Using Custom Inputs to Refine Your Response to Fraud

Online fraud is a complex, hard to detect, and constantly evolving type of crime with serious business consequences. While many e-commerce merchants are looking for new ways to engage with customers, fraudsters are also looking for new ways to exploit them. In a way, every touchpoint you create - from buy online/pick up in store options to social click-to-buy ads, mobile shopping to loyalty rewards programs - is another opportunity for cybercriminals to bypass your fraud screening.

Fraudsters are clever. They will often make multiple attempts to infiltrate your systems before being detected. To determine the most effective response to stopping their ever-evolving tactics, you first have to look at what the transactional evidence is telling you. And each transaction may require a different analysis and approach.

Introducing Custom Inputs

minFraud Score, minFraud Insights, and minFraud Factors customers can now use Custom Inputs to create Custom Rules that are fine-tuned by YOU to identify fraudulent activity in your specific business environment.
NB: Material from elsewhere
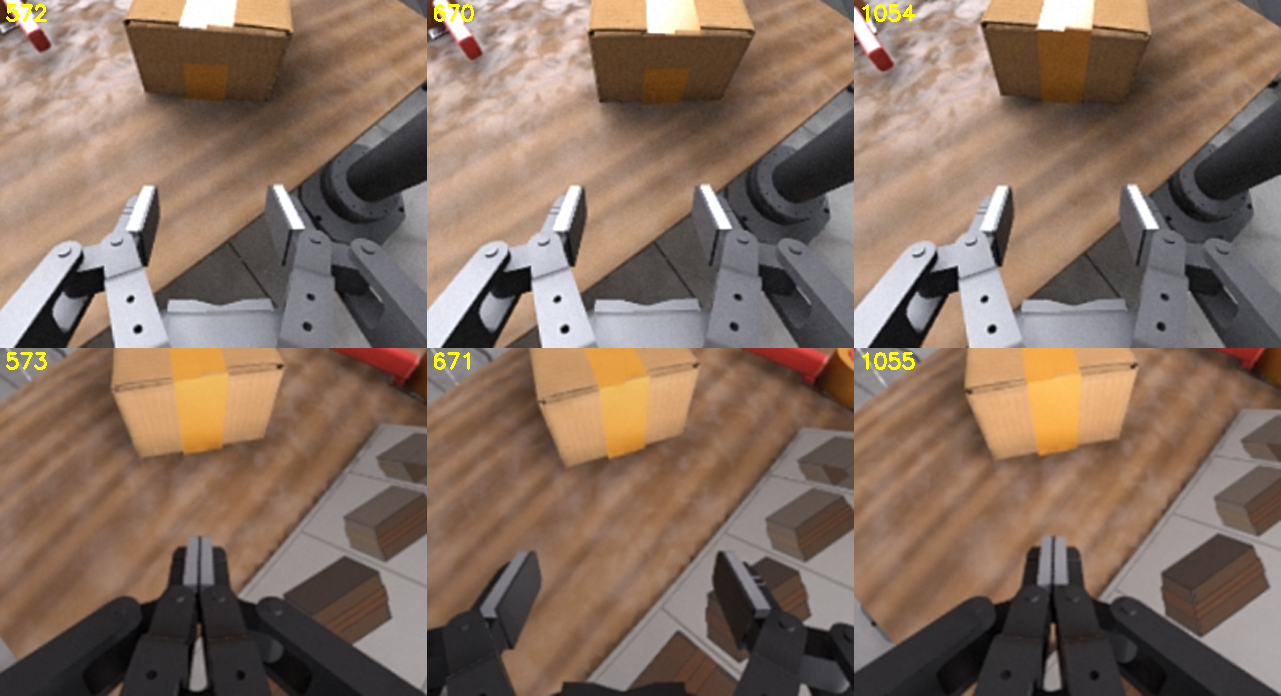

Custom Inputs can be used during review of transactional details in support of your minFraud queries to help identify suspicious activities and prevent chargebacks, card association fines, and false positives.

Custom Inputs can help you…

  • Extend minFraud service features to capture data points specific to your experience with fraud
  • Use data points you define to automatically accept, reject, or send transactions to manual review
  • Enable review of custom data points in the context of minFraud service data points

We currently support Custom Inputs using the following data types: string, Boolean, number, and phone number.

Custom Inputs and Loyalty Program Fraud

Let’s consider how you can use Custom Inputs to help prevent a type of fraud that’s becoming increasingly popular with cybercriminals: Loyalty Program Fraud.

Loyalty programs are an excellent way to strengthen your relationship with customers. In fact, loyalty programs in the U.S. alone achieved double-digit growth (to 3.8 billion members) in 2017. Loyalty points can be spent like cash, making them highly appealing to fraudsters. Data-profiling solutions that monitor transactions for suspicious activities commonly linked to Loyalty Program Fraud can help prevent that fraud from ever occurring in the first place.

Seeking transactional irregularities with loyalty programs, you can use Custom Inputs to create Custom Rules that target unusual spending patterns, warehouse timezones, different IP addresses, or any other data that may mean a fraudster has hijacked your customer’s account.

For example, let’s imagine that you run a loyalty rewards program offering Amazon gift cards for 10% off the regular price. In that scenario, customers can apply up to $10 in loyalty rewards to the purchase of a $100 gift card in your loyalty store. You may notice that someone is trying to buy those cards for less than the full discounted price. That “someone” may in fact be a fraudster attempting to use a stolen credit card number to purchase gift cards only available in your loyalty program and which are easily resold and converted to cash.

In order to purchase the highly desirable Amazon gift cards, a fraudster acquires loyalty points on your site by making fraudulent purchases or makes a purchase in your loyalty store without applying any loyalty rewards at all. Simply put:

  • Good customers buy Amazon gift cards from loyalty store with full discount ($100 gift card for $90 by applying $10 in loyalty rewards to the purchase)
  • Fraudsters buy Amazon gift cards from loyalty store with less than full discount ($100 gift card for $98 or even full price for the gift cards. Fraudsters don’t care what they pay for the gift cards because they are using stolen credit cards.)

Creating a parameter “loyalty store price” using the “number” data type, you can create a Custom Rule to manually review a purchase if the purchase price of the gift card in your loyalty store is greater than the loyalty program’s maximum discounted price. Your Custom Rule would look like this: If price (input) < loyalty store price (Custom Input), THEN manual review. By doing that, your fraud analyst can take a better look at the transaction, reviewing it with additional intelligence returned by the minFraud Network, to determine if the customer is actually a fraudster in disguise.

That’s not all. Keep in mind, you create your own Custom Inputs. So, you could also pull from the intelligence within the minFraud service to create a Custom Rule that reduces your manual review times by automatically resolving known high risk transactions. Borrowing from the loyalty program example above, your Custom Rule would be: If price (input) < loyalty store price (Custom Input) AND riskScore > 20, THEN reject.

Those are just a few examples of how you can use Custom Inputs as part of your fraud prevention strategy. You can create up to 24 Custom Inputs for use with Custom Rules. With Custom Inputs fueling the creation of Custom Rules combined with results from the minFraud Network, your risk analysis can stay ahead of fraudsters.